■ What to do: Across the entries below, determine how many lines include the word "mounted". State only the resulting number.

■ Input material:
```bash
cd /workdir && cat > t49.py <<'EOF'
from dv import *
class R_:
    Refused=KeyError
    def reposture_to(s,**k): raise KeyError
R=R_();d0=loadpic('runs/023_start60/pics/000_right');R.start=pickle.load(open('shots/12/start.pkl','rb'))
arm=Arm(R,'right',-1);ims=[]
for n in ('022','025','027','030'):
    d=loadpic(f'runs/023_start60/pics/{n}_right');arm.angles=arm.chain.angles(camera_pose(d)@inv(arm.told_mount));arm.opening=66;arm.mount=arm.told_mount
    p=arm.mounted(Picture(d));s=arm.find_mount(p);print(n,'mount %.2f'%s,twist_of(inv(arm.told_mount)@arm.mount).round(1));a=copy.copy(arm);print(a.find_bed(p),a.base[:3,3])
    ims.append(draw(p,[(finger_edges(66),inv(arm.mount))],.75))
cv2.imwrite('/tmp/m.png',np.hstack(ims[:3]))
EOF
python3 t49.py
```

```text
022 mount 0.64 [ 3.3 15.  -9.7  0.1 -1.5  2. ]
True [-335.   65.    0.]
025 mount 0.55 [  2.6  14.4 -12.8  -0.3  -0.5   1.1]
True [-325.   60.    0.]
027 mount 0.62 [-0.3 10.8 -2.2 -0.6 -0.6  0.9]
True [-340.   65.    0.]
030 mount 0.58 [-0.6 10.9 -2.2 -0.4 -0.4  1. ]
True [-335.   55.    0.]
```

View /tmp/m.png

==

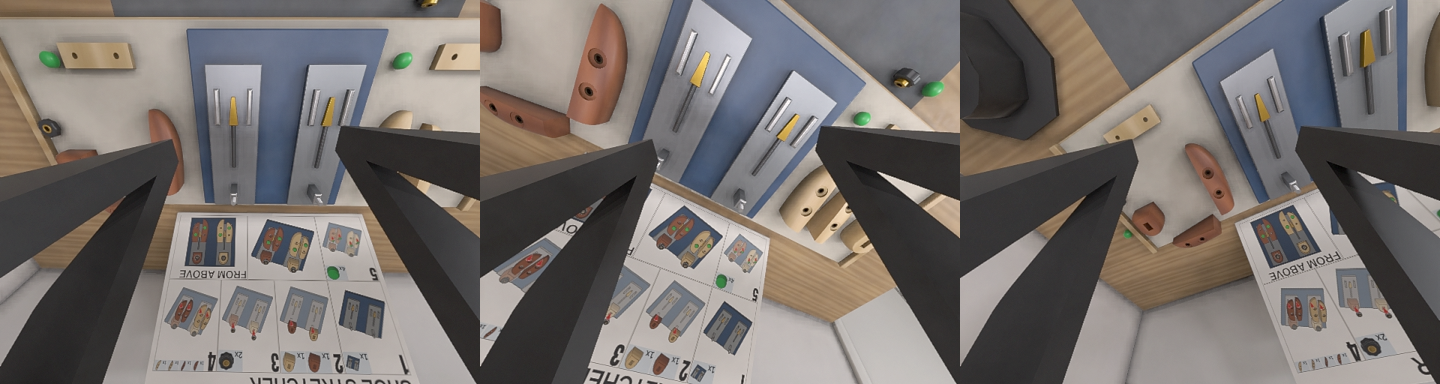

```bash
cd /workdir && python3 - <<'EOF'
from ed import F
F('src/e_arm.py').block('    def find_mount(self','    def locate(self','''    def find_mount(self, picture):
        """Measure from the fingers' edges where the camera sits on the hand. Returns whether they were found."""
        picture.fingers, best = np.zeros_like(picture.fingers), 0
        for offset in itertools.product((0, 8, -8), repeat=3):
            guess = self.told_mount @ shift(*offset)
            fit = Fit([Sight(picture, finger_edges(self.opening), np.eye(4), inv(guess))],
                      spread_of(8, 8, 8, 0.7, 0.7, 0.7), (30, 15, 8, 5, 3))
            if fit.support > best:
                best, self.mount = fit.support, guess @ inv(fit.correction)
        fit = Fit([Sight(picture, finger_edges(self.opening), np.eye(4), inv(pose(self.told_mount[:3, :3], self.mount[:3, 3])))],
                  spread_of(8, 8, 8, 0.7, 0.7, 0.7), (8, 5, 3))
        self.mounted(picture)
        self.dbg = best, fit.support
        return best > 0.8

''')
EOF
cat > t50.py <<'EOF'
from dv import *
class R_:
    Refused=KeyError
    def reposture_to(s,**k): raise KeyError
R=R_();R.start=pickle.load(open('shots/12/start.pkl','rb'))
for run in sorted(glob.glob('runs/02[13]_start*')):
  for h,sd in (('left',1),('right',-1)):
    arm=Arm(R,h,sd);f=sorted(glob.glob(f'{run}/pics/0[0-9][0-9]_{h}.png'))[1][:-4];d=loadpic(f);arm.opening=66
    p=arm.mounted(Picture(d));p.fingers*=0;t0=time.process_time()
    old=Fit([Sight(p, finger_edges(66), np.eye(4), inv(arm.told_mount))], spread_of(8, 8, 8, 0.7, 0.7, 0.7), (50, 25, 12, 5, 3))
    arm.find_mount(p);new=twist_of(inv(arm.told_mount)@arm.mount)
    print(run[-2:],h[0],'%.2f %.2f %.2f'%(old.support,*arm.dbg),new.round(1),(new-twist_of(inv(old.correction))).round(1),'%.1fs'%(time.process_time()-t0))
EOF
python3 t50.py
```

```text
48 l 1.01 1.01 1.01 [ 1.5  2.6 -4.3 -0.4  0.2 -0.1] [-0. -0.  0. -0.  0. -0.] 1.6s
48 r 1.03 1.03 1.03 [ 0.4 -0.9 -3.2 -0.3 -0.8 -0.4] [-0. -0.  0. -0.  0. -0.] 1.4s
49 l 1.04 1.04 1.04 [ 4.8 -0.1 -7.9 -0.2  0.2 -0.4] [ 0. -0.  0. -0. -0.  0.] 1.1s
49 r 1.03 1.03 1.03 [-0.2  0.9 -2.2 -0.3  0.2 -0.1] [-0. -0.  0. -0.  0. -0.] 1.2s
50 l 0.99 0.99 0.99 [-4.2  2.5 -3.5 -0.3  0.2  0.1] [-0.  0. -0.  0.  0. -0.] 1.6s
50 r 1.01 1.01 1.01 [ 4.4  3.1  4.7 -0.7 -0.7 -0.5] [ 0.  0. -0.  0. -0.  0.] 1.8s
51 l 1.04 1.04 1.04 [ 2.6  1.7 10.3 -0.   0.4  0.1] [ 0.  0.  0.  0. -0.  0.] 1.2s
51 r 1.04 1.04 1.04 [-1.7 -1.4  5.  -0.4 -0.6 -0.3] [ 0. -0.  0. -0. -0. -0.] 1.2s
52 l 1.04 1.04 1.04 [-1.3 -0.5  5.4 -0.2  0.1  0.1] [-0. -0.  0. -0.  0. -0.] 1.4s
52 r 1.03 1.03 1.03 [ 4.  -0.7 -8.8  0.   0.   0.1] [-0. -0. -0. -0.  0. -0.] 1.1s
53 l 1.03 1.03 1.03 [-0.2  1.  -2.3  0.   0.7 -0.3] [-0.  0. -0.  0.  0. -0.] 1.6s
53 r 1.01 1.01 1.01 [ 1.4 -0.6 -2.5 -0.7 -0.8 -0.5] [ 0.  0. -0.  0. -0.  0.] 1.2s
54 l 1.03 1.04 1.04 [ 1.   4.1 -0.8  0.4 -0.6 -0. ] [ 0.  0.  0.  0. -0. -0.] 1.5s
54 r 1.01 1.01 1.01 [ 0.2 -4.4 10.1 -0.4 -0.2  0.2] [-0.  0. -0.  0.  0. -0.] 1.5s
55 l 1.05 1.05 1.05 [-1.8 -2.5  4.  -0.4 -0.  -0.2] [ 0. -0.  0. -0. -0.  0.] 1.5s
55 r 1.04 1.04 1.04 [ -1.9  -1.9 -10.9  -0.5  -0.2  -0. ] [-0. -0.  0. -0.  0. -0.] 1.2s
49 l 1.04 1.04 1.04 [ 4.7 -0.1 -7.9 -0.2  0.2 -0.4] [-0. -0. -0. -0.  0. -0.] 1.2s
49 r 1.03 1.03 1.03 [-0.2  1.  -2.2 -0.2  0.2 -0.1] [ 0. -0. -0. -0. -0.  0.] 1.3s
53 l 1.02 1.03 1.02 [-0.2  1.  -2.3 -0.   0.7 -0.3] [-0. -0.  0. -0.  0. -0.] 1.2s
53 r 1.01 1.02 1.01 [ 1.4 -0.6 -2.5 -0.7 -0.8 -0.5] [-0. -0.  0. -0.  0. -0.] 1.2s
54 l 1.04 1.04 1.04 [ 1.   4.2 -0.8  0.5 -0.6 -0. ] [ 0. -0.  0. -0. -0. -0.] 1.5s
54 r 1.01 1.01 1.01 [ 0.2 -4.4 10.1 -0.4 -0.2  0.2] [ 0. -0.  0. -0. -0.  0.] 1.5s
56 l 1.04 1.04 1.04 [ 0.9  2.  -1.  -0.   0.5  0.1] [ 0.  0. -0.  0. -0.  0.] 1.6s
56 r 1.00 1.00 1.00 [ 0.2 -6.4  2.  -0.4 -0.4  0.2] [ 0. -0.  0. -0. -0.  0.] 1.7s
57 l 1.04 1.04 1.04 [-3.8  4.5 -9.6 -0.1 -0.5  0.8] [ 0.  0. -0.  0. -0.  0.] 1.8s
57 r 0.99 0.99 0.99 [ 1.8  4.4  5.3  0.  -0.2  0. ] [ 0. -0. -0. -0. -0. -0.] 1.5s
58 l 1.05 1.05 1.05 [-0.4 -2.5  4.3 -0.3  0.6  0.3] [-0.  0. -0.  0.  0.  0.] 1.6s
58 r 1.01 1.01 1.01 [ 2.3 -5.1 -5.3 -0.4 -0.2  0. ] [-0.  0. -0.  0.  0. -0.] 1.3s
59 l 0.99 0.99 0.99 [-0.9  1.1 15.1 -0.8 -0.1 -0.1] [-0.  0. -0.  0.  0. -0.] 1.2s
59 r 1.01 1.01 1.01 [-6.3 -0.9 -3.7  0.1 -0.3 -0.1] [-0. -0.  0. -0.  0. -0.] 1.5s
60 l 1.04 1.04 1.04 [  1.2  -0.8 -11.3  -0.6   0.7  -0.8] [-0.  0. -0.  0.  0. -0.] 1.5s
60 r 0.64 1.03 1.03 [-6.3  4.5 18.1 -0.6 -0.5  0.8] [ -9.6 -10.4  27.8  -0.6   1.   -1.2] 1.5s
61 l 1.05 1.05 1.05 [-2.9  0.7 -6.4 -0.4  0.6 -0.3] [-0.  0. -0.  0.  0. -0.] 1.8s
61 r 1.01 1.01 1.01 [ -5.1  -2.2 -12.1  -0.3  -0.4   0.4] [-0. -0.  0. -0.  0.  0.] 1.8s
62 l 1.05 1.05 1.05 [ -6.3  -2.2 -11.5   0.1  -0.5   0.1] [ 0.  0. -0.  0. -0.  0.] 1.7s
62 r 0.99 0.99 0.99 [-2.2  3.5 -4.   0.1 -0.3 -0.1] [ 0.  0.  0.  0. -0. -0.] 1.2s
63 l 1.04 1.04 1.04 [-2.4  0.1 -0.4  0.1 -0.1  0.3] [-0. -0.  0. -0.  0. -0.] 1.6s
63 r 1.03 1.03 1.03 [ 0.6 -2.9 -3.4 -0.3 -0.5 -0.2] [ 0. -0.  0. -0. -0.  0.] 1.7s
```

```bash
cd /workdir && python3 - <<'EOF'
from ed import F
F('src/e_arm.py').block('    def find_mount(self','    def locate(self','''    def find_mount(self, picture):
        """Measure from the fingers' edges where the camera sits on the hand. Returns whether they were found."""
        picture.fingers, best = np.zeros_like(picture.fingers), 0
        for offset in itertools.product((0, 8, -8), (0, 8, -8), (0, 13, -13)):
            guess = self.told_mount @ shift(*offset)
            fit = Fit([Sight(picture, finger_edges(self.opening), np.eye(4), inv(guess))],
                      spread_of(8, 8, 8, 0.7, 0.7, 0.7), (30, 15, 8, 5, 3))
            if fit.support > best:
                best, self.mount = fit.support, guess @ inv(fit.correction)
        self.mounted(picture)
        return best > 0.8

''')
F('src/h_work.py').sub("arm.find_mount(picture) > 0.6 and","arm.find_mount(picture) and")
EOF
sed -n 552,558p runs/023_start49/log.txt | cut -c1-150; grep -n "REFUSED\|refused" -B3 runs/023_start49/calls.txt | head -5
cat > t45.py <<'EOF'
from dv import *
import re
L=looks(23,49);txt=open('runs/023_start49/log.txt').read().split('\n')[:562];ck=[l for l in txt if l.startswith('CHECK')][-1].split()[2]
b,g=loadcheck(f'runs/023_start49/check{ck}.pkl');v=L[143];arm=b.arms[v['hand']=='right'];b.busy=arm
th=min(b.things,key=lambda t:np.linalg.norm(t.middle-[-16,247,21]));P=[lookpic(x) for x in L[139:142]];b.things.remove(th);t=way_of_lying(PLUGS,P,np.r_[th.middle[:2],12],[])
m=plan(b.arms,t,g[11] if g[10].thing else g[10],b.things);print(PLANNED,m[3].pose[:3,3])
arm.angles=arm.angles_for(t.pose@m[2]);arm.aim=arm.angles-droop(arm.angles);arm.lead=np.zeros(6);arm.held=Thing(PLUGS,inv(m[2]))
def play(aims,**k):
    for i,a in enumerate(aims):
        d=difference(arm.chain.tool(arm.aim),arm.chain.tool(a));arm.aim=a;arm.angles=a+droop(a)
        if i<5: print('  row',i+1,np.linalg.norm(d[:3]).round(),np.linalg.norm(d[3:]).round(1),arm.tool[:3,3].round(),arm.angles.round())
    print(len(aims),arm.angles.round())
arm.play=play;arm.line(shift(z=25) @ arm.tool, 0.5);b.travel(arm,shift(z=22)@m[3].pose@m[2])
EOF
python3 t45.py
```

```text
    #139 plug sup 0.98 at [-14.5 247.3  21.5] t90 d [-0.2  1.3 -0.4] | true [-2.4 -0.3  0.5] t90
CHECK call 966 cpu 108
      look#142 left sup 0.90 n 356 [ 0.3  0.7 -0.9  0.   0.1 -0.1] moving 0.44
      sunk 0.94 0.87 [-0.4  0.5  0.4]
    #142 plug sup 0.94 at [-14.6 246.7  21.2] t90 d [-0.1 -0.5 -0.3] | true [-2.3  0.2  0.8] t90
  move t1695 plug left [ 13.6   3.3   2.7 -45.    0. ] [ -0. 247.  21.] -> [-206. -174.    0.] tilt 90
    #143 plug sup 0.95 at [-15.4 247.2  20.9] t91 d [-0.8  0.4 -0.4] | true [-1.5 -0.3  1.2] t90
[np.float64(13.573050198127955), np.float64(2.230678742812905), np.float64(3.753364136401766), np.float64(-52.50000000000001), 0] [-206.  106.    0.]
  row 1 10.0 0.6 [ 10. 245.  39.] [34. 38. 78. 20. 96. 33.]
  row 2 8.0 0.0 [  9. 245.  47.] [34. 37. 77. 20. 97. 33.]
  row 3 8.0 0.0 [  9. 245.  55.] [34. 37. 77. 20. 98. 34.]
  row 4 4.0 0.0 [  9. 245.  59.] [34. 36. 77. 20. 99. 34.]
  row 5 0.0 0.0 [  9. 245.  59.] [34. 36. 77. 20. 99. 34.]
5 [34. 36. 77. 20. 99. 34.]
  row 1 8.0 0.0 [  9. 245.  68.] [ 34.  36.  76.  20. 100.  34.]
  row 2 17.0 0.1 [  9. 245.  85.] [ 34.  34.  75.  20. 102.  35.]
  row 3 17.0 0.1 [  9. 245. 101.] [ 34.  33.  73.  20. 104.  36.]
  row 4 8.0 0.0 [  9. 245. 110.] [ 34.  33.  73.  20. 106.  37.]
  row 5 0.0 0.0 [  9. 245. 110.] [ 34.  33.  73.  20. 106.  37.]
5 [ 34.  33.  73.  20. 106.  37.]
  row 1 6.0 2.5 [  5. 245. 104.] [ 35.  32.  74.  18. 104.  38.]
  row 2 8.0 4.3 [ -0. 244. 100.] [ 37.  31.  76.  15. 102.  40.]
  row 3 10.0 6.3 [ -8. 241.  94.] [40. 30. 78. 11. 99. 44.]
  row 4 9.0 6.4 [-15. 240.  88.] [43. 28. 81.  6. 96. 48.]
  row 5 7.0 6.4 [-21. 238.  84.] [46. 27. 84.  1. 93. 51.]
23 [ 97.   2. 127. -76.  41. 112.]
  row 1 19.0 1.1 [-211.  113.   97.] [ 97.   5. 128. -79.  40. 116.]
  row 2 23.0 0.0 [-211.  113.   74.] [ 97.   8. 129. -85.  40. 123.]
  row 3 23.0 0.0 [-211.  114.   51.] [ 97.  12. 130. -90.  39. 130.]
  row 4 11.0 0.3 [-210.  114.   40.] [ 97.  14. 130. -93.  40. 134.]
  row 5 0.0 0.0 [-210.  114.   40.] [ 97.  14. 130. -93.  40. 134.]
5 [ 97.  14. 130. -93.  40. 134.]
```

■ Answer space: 4